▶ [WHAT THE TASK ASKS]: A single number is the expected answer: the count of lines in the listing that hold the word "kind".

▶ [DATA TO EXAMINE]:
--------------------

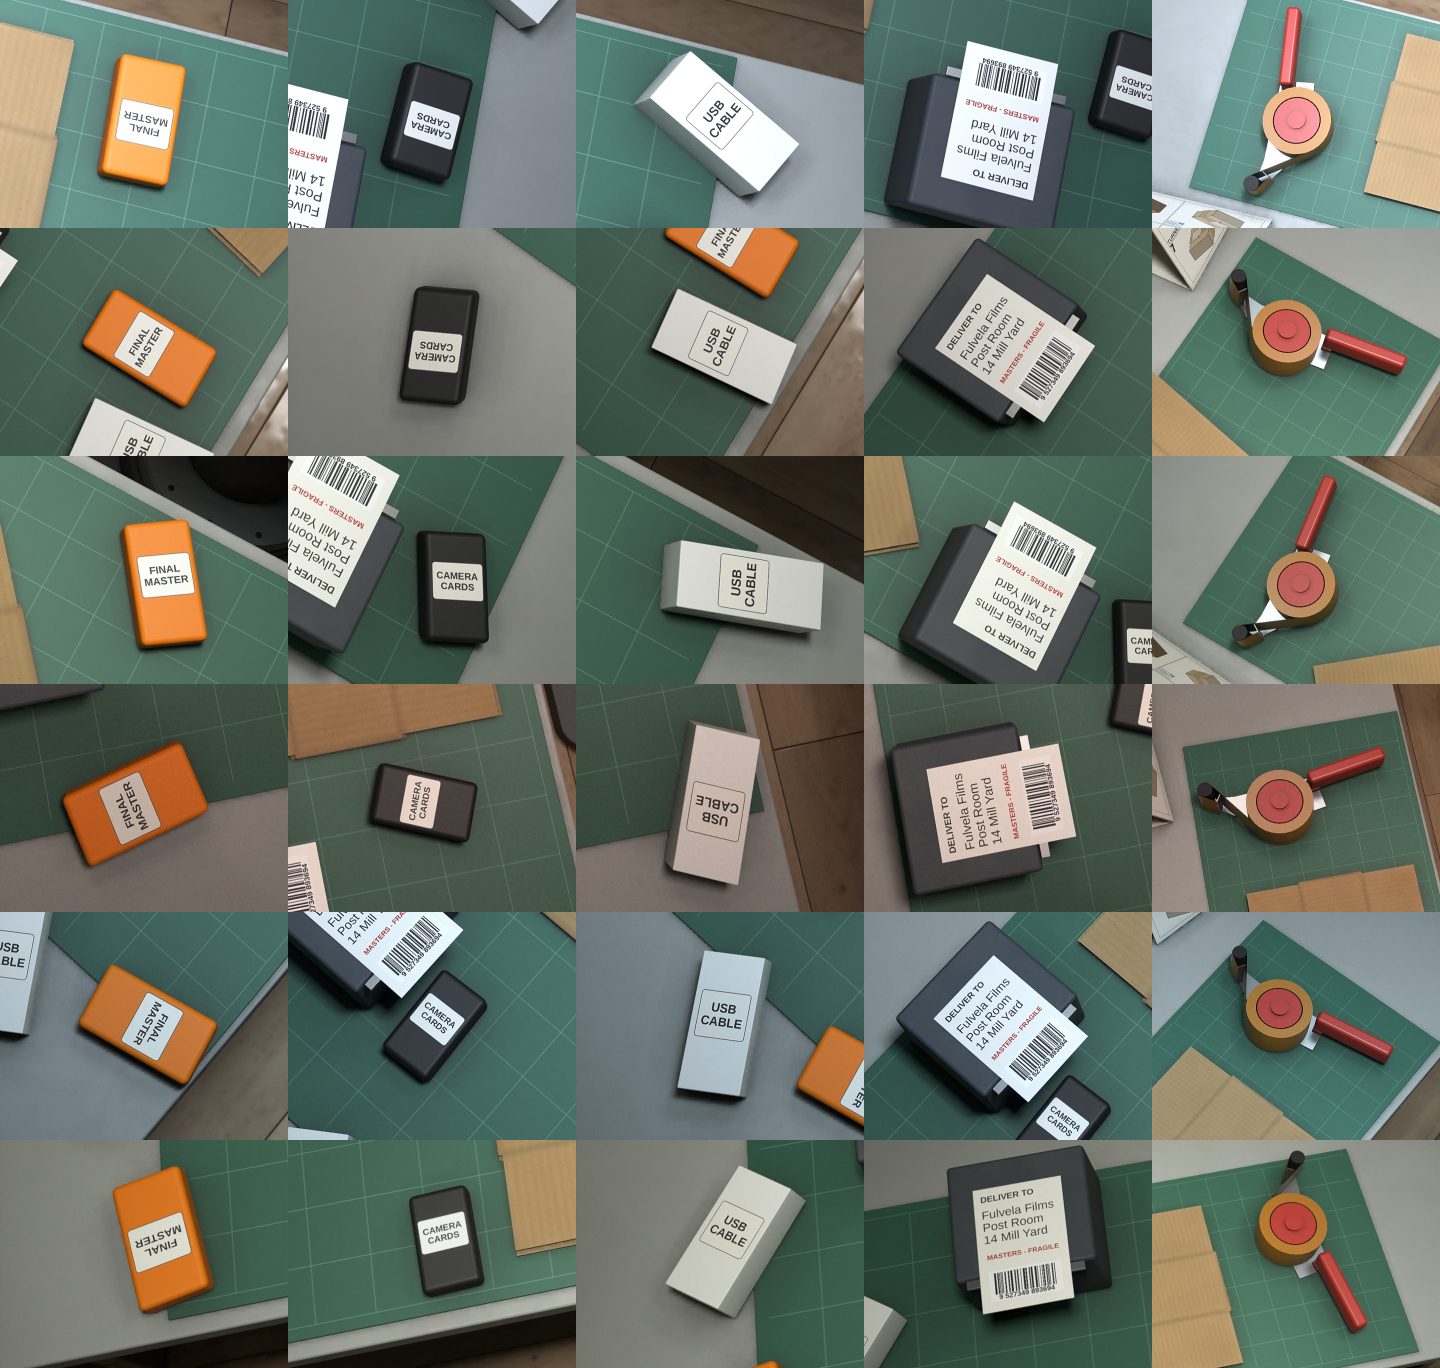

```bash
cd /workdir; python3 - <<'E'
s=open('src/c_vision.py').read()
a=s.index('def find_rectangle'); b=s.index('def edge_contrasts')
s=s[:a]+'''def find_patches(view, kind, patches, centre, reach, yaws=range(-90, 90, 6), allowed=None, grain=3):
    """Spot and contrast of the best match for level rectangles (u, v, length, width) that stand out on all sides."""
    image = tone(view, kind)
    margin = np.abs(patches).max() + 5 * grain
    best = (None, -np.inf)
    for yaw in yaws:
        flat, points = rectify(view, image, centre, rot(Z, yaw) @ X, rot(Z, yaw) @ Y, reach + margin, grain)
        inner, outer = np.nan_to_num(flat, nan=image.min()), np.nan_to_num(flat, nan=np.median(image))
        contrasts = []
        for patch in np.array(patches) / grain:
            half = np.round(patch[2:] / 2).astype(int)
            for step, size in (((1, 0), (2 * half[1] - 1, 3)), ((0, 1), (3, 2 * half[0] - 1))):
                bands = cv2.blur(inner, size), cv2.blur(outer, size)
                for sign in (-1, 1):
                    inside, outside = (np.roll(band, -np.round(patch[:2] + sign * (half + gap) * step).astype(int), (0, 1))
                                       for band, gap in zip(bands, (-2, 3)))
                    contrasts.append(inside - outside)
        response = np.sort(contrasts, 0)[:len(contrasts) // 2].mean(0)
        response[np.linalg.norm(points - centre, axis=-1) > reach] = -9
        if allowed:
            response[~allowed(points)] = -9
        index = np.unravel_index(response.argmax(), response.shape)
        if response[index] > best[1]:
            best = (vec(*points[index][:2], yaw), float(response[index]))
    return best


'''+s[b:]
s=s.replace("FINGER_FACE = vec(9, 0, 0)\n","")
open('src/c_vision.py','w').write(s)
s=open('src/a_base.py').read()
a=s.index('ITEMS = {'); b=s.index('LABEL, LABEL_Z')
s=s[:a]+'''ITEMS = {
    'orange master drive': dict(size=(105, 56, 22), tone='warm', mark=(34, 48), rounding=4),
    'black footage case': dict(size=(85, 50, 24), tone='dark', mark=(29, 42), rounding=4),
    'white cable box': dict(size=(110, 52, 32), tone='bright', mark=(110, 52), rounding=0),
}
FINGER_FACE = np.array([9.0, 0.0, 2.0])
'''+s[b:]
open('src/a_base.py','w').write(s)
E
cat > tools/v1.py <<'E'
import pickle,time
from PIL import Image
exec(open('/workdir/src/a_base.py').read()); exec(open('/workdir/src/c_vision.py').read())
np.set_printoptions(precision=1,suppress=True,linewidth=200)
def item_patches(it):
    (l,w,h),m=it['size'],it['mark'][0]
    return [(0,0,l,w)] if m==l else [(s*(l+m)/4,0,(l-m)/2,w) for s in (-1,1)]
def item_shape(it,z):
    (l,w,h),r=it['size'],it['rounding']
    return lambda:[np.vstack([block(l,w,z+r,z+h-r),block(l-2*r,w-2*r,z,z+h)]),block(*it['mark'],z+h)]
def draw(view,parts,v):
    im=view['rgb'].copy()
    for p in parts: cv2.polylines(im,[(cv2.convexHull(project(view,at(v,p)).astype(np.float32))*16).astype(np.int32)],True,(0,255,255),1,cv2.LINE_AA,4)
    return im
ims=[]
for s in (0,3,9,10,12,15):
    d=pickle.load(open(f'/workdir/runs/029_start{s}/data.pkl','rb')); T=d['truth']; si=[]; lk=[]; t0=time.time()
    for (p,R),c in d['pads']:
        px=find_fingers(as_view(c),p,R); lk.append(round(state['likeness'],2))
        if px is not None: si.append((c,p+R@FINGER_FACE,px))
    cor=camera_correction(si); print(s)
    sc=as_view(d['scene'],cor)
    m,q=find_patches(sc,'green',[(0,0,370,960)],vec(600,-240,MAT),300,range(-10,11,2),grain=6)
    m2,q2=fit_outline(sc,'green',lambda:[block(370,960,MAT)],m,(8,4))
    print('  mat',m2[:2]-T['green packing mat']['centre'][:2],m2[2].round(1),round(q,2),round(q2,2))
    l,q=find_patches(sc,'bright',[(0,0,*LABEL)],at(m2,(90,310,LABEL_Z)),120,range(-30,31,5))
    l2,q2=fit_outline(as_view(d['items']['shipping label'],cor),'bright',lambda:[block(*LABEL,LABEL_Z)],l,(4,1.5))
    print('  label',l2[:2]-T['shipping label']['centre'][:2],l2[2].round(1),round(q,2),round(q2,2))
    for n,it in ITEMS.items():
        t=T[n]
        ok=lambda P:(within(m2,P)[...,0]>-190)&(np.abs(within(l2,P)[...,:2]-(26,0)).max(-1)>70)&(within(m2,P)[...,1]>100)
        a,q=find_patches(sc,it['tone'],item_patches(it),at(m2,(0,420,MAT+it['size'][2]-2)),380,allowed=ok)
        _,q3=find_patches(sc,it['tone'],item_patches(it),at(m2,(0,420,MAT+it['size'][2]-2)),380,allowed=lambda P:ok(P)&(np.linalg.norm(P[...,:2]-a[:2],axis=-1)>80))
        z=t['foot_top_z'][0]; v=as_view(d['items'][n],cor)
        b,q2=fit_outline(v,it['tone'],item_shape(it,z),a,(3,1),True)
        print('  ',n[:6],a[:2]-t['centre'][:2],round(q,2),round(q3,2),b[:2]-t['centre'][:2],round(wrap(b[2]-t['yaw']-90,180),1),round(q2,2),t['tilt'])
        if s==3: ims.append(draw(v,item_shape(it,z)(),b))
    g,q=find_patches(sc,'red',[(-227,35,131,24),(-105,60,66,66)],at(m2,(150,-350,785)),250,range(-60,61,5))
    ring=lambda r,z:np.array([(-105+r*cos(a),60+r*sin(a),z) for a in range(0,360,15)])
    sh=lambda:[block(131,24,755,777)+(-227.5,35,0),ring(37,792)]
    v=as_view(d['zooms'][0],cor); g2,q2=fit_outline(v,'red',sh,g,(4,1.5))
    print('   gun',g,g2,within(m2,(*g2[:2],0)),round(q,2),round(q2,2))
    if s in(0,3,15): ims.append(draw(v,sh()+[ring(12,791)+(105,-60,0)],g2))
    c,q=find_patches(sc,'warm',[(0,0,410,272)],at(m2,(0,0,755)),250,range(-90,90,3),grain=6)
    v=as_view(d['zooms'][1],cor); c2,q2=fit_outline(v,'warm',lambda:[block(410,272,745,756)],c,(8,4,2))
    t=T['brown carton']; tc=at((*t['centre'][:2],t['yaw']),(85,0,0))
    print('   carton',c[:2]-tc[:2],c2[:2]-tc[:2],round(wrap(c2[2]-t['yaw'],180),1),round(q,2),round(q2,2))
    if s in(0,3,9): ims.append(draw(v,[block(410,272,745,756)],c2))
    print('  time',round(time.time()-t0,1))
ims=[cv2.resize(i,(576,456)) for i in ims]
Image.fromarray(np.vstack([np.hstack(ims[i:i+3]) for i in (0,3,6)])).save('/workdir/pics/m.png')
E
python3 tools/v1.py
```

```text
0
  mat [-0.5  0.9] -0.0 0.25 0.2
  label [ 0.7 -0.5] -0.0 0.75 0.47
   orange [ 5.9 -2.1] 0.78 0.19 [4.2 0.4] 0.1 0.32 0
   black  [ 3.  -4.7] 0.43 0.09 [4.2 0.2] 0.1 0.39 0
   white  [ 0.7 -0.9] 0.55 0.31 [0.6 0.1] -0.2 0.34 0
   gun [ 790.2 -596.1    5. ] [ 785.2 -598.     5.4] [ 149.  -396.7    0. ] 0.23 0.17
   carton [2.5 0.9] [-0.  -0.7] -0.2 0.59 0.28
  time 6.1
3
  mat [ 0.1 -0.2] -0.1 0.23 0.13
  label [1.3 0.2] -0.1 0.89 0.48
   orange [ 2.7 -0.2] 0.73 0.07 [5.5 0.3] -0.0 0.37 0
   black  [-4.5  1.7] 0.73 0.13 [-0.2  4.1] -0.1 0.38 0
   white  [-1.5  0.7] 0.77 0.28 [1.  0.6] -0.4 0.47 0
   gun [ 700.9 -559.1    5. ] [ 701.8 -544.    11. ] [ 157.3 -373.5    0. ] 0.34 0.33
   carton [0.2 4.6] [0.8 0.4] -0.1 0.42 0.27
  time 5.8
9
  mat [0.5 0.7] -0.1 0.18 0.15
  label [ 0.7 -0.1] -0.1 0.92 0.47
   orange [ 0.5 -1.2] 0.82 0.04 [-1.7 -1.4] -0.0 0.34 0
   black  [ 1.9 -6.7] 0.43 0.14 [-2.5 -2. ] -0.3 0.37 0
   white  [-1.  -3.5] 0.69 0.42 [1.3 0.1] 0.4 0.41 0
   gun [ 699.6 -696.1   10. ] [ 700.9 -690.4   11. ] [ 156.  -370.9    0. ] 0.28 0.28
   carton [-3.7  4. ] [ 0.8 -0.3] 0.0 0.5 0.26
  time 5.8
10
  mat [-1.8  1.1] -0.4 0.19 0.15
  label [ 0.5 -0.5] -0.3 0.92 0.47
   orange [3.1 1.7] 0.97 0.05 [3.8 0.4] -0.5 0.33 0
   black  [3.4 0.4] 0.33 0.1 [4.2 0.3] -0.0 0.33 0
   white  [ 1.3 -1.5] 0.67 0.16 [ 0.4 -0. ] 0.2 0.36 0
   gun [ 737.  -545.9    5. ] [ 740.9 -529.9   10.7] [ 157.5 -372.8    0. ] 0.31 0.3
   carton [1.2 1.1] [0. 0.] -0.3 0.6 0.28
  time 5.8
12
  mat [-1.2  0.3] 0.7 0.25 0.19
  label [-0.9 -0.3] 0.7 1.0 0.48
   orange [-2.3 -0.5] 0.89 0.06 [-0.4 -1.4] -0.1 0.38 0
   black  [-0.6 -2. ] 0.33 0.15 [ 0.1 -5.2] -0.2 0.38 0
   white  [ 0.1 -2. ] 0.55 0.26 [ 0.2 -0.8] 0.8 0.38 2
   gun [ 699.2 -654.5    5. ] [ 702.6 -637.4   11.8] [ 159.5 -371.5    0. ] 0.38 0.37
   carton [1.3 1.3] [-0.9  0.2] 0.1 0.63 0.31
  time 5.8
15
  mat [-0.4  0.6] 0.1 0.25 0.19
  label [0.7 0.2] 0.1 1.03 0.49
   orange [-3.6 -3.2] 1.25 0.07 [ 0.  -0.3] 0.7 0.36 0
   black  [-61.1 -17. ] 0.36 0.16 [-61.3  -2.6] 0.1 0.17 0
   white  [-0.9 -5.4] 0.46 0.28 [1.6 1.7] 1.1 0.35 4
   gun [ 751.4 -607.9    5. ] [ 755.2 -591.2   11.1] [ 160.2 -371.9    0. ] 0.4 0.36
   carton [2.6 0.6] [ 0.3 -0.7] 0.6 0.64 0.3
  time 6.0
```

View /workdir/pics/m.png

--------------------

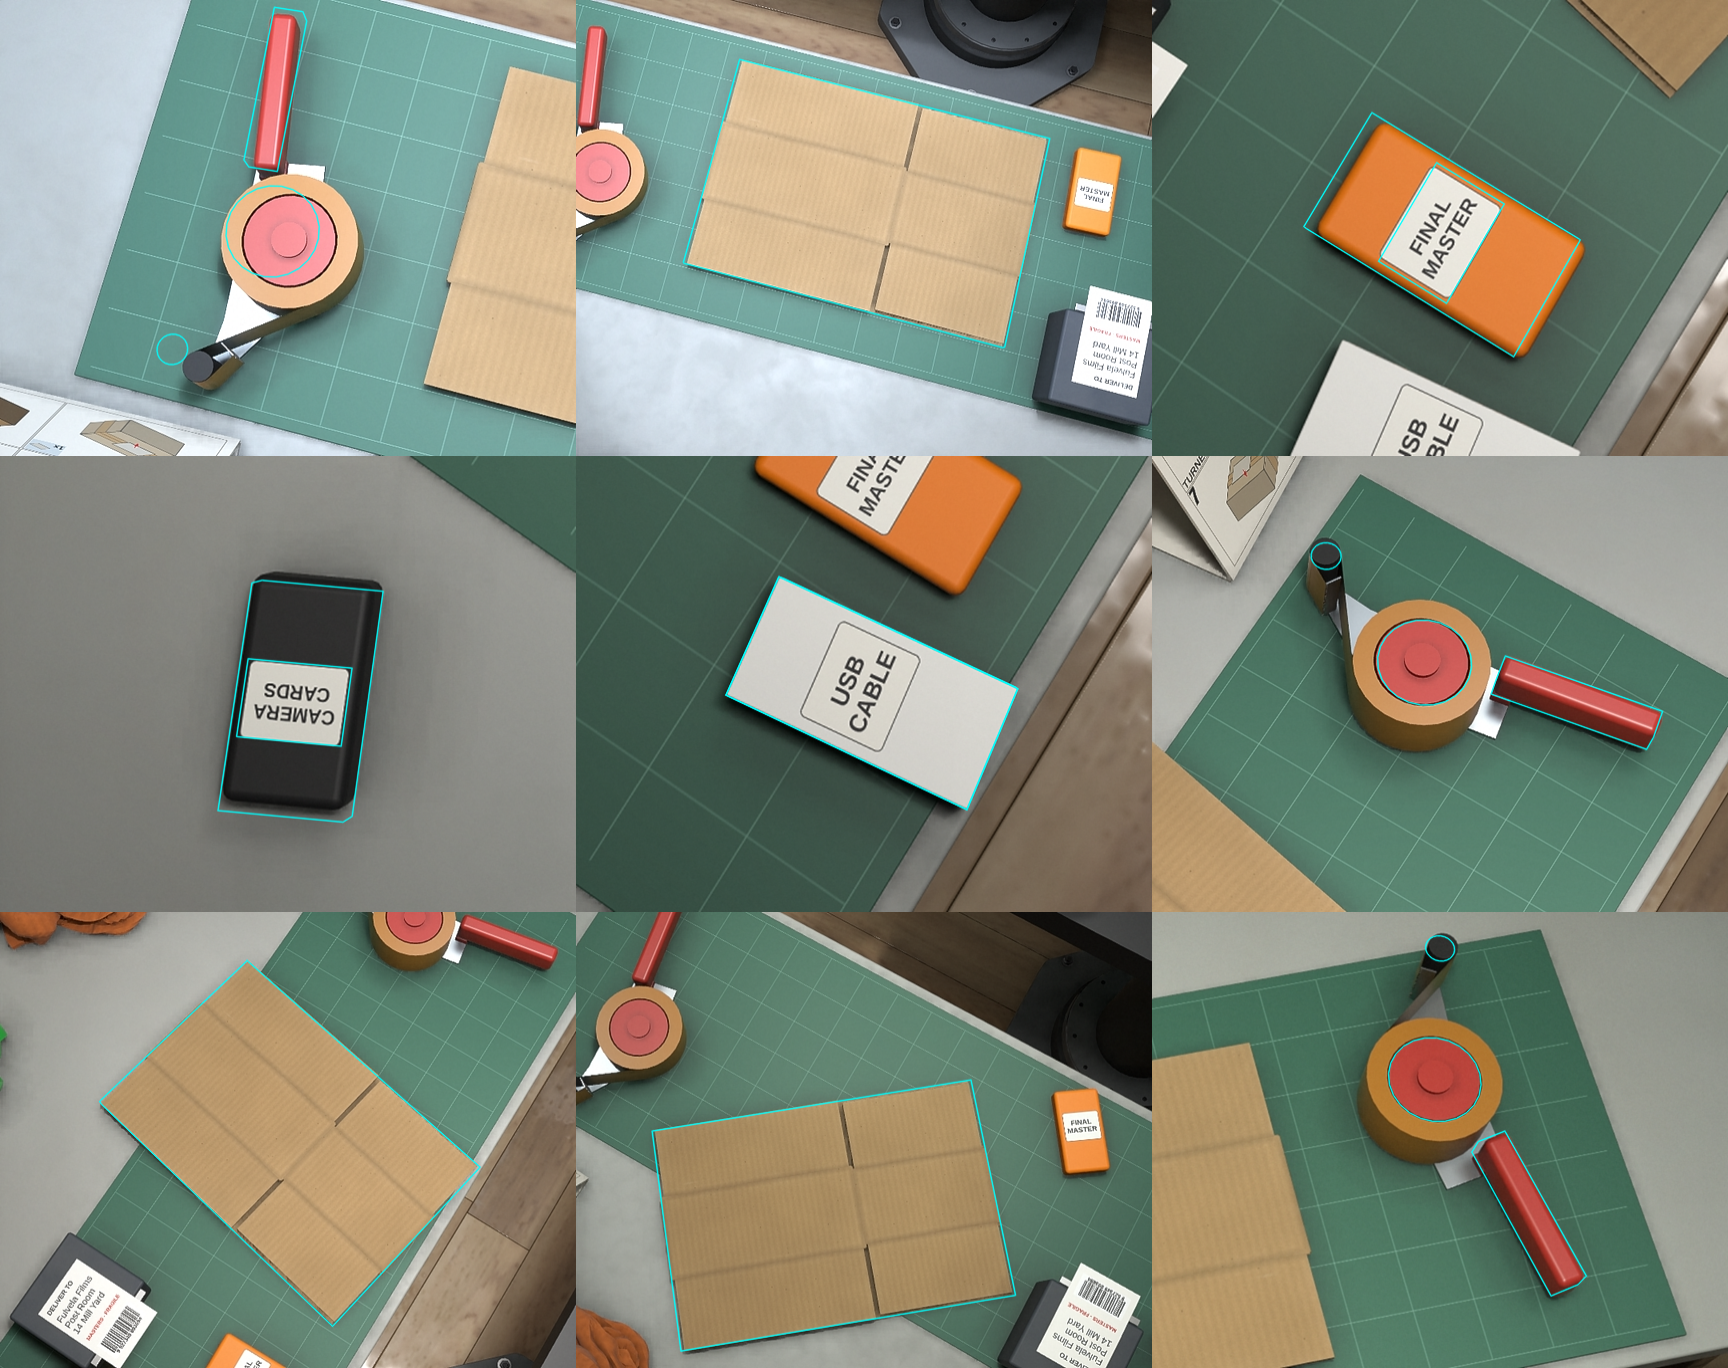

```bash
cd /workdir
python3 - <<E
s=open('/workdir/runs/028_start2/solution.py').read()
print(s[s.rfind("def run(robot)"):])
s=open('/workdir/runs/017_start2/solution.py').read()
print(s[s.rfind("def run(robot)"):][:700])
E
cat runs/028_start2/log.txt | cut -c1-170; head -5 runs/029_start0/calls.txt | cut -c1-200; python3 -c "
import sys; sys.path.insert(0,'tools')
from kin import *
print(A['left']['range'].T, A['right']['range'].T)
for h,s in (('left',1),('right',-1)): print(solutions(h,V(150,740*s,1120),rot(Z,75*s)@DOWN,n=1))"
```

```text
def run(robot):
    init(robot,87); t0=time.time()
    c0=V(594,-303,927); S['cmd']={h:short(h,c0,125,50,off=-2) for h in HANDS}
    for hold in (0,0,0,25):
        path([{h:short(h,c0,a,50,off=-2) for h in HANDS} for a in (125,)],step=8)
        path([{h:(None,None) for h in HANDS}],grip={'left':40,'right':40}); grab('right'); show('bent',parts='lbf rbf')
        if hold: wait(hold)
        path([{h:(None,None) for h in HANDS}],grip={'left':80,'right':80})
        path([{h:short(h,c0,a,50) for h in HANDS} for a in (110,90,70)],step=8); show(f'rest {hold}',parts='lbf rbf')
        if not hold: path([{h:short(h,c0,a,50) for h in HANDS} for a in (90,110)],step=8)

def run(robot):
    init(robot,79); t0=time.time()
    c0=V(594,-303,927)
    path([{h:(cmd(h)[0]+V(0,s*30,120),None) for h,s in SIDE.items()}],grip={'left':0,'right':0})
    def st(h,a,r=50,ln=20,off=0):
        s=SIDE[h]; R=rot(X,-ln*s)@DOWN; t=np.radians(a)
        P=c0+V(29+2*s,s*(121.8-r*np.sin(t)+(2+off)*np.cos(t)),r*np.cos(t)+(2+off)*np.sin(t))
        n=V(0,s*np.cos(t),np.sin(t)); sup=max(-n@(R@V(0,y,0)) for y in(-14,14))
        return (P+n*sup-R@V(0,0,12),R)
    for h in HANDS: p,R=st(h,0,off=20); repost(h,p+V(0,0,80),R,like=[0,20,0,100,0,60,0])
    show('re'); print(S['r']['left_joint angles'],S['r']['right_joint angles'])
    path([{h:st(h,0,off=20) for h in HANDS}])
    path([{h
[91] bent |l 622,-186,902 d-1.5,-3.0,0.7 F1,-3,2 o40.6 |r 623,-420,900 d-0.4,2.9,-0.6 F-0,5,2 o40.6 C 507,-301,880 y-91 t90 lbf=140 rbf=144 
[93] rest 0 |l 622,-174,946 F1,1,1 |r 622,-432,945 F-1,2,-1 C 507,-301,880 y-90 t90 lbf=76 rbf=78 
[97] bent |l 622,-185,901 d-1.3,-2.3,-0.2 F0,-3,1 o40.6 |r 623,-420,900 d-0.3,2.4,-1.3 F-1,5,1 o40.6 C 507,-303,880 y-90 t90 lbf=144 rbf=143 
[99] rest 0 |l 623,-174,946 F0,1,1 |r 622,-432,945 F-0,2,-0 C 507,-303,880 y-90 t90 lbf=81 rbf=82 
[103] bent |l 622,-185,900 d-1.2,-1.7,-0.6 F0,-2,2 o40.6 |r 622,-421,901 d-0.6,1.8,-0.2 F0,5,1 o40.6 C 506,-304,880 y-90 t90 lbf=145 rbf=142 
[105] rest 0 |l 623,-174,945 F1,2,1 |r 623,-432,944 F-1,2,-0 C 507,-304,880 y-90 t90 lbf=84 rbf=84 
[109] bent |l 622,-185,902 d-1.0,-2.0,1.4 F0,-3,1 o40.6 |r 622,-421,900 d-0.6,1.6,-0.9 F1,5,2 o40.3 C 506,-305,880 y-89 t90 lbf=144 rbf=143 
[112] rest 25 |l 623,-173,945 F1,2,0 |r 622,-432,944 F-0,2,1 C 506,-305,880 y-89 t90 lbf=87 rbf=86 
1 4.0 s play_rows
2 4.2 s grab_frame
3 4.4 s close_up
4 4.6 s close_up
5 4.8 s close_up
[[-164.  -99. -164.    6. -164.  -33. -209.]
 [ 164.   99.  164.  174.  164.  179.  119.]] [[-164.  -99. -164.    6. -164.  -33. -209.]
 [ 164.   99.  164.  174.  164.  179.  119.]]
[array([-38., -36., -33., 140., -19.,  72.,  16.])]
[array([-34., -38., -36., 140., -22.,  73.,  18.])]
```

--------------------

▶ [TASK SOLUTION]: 2